ABIDJAN
A “conservative estimate” puts the number of dead in Freetown at 3,000 people since the start of a rebel offensive on 6 January, a senior UN official said yesterday (Monday). Kevin Kennedy, chief of OCHA’s Emergency Liaison Branch, told a press briefing that the humanitarian situation in Sierra Leone was “very serious” and could deteriorate if the current military and political situation continued. Kennedy, who was reporting on a UN mission to Sierra Leone last month, said aid agencies only had access to about a third of the country and there was little information about the northern two-thirds. Humanitarian efforts were focusing on Freetown, he said, because of a “deliberate campaign by rebels to terrorise the population through forced amputations, shootings, house burnings and rape”.

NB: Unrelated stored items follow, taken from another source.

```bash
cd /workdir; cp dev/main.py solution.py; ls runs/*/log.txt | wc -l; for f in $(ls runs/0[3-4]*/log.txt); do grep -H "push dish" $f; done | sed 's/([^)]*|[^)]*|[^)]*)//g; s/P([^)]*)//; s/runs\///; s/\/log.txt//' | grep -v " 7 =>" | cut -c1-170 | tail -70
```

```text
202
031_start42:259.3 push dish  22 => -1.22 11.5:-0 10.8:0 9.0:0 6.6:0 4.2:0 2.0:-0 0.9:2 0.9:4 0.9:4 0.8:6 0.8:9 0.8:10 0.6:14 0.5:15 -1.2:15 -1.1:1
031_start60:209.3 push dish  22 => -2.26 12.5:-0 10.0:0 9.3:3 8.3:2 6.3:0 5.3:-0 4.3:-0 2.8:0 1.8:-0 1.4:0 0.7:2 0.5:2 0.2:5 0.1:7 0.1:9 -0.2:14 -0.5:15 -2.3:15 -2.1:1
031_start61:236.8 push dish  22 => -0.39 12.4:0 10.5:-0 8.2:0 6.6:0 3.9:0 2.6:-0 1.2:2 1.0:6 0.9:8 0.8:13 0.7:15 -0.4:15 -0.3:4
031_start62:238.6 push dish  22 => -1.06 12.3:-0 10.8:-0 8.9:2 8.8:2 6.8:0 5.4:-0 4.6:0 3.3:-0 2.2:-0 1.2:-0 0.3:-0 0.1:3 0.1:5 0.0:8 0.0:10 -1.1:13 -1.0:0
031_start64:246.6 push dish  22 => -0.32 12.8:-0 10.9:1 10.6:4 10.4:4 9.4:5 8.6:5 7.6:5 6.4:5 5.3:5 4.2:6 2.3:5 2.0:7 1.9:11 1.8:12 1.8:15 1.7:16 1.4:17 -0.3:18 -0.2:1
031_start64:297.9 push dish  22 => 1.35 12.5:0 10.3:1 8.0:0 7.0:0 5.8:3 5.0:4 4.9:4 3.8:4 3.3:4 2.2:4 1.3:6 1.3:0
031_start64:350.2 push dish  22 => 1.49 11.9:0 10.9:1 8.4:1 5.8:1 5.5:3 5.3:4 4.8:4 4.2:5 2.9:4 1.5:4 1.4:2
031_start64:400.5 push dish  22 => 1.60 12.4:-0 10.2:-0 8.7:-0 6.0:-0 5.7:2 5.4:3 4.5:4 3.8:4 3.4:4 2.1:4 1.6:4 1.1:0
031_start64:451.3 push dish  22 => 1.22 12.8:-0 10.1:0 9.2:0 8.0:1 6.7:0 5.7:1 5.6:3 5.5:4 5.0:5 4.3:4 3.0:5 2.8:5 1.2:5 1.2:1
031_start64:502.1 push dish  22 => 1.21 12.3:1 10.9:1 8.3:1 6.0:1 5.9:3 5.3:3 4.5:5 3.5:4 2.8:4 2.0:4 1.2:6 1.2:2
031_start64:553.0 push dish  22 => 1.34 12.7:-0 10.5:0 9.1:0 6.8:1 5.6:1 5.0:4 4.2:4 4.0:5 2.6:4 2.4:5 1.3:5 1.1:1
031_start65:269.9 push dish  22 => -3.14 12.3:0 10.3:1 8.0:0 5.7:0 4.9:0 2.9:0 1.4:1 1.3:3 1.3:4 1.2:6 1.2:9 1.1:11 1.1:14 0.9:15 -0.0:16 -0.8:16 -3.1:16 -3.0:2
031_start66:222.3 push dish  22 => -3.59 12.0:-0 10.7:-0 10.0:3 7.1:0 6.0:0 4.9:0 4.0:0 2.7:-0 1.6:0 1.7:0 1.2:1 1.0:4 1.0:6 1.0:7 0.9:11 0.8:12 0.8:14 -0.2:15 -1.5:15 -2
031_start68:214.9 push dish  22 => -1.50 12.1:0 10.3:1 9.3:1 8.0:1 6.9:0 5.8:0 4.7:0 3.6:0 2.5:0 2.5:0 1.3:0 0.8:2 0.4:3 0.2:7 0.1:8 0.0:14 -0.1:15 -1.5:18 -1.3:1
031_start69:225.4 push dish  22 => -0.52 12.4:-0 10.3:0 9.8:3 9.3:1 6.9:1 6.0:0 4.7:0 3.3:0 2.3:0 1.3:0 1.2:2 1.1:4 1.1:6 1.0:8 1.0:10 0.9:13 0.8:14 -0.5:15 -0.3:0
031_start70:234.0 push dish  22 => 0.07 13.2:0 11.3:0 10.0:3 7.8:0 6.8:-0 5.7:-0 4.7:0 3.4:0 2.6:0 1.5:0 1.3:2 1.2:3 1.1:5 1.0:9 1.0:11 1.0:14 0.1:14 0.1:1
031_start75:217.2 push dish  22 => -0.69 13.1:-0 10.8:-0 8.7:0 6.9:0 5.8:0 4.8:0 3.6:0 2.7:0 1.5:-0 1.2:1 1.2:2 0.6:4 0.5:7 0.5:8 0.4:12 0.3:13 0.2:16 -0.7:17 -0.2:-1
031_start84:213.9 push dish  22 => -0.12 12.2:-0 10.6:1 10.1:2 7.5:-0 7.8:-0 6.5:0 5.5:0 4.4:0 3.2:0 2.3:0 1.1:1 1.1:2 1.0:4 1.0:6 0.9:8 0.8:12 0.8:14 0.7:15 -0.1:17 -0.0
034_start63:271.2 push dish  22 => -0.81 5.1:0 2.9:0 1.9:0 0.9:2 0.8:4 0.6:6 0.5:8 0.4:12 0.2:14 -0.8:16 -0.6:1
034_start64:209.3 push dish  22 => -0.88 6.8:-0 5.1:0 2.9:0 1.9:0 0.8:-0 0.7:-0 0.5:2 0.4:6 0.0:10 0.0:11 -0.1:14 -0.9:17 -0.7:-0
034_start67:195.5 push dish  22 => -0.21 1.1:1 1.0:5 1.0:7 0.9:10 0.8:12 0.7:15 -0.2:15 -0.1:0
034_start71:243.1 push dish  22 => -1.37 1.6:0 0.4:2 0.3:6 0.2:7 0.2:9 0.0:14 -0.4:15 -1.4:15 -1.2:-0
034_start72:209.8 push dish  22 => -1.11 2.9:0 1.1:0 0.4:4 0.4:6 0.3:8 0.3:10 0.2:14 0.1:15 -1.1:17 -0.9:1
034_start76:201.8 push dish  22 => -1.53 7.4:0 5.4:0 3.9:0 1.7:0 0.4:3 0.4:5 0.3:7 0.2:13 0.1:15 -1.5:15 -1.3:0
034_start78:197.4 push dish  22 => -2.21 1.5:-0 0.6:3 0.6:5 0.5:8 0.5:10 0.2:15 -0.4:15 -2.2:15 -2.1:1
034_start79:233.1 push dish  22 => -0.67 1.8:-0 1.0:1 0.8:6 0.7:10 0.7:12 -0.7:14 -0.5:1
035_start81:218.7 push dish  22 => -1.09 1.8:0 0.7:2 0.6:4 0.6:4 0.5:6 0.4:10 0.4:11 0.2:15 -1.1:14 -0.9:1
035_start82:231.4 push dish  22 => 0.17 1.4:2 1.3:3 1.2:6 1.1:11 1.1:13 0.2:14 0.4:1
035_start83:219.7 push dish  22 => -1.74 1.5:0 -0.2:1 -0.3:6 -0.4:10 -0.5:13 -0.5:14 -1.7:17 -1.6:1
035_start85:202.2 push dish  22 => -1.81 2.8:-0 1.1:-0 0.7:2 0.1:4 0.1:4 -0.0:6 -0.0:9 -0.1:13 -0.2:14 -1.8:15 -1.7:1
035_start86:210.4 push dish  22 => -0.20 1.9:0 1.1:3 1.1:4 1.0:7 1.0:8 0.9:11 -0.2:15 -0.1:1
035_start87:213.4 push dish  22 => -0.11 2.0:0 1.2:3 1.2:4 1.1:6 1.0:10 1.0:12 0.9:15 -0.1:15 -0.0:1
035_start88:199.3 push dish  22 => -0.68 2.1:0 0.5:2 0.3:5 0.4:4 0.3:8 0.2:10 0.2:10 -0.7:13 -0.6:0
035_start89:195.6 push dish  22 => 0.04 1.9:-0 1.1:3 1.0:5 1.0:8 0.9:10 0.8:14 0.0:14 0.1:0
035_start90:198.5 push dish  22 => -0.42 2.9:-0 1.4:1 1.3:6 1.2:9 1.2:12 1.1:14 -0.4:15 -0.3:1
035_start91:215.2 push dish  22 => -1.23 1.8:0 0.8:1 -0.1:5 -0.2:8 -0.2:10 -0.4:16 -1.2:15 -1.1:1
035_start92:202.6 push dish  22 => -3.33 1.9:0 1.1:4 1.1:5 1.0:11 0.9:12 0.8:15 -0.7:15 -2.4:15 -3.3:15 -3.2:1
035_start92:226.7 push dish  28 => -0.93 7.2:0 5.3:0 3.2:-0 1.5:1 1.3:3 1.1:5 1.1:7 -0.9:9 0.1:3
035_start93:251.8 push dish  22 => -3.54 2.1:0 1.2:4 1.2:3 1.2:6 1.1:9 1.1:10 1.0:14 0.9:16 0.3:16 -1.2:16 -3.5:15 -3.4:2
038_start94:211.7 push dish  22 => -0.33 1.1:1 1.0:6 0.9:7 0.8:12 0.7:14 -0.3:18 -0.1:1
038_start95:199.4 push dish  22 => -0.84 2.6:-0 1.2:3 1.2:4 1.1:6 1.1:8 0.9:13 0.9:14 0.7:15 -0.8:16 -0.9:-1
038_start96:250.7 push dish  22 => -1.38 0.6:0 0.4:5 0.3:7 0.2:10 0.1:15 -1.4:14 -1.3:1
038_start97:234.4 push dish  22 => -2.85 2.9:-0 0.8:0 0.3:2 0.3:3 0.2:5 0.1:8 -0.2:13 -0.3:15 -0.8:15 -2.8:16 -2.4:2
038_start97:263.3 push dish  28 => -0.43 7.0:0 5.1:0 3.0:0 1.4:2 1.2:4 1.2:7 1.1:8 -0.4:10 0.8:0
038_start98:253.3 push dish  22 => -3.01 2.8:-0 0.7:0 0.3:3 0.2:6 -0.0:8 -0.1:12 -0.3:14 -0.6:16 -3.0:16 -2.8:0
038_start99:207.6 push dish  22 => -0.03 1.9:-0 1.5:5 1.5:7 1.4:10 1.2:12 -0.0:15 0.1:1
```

He confirmed that about 150,000 people had been forced to flee the eastern suburbs where fighting was reportedly continuing. The Sierra Leone government, UN and other other aid agencies were providing assistance at six major sites in central and western Freetown. Kennedy said the food crisis, while still serious, was no longer acute as WFP and other agencies had begun a large distribution effort in the city. However conditions in hospitals and clinics were “desperate” and medical, health and sanitation needs were acute.
He also expressed concern over the fate of some 12,000 Liberian refugees in the country. Given the tensions between Sierra Leone and Liberia, it was feared the refugees might be unfairly targeted for alleged sympathies with the rebel forces, he said.
According to Kennedy, a UN security assessment team arrived in Freetown yesterday to acquaint itself with the situation and decide on arrangements for enabling humanitarian work to go ahead. An international humanitarian team is also in the city working with the government in its response, he said.